It’s quite easy to get carried away with your spending. Unfortunately, this often causes people to begin accruing debt that’s impossible to pay back on time. If you’re tired of living with the pressure that comes with having large amounts of debt, you might want to consider filing for bankruptcy. In this post, you’ll learn how to determine which type of bankruptcy is right for you.
Understanding the Difference Between Multiple Types of Bankruptcies
While learning about bankruptcy, you’ll often find that you have several options available. Considering that, it can often feel difficult to understand which bankruptcy chapter is right for you. Fortunately, you’ll be glad to know that there are multiple bankruptcy chapters. Learning which one of these chapters is right for you can help alleviate much of your stress. Here are the differences between the three most popular types of bankruptcies.
If you have large amounts of unsecured debts, you might want to consider filing Chapter 7 bankruptcy. Unsecured debt is that which has no collateral. These often include debt accumulated from personal loans and credit cards. These are debts that many people are dealing with but unable to take care of. However, this chapter isn’t always the best option for those who want to keep vehicles or homes they still owe money towards paying.

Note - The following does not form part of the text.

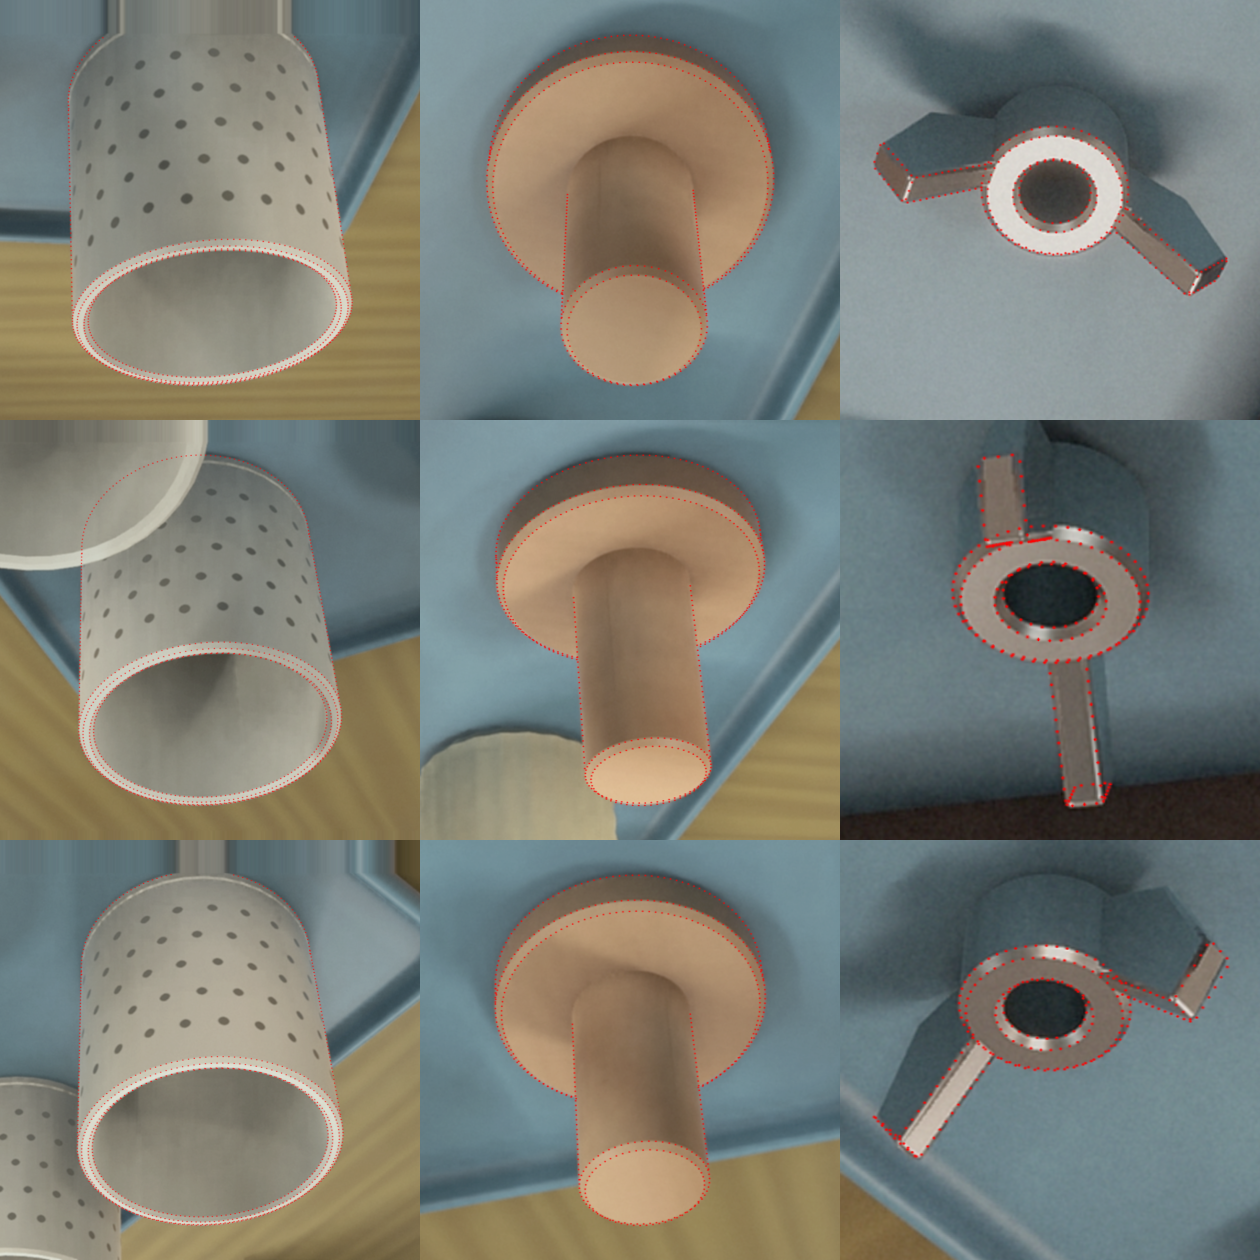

To qualify for Chapter 7 bankruptcy, you’ll need to create a list of each creditor you owe money to. In addition, you’ll need to list the amount you currently owe each creditor. You’ll also need to prepare information regarding your income, living expenses, and any property that you own. This type of bankruptcy takes an average of six months to complete. You’ll also want to know that a Chapter 7 bankruptcy stays on your credit report for a period of 10 years.
Not everyone is needing to file bankruptcy for personal purposes. If you own a business, you’ll want to strongly consider filing for Chapter 11 bankruptcy. Under this chapter, a business or person can create a plan that allows a debtor to pay back their debts over a certain amount of time. In most cases, the debtor will have about four months in which to prepare their case. If given permission by the court, this amount of time is sometimes extended. By filing for Chapter 11, you agree to pay back creditors by placing each one in their own class.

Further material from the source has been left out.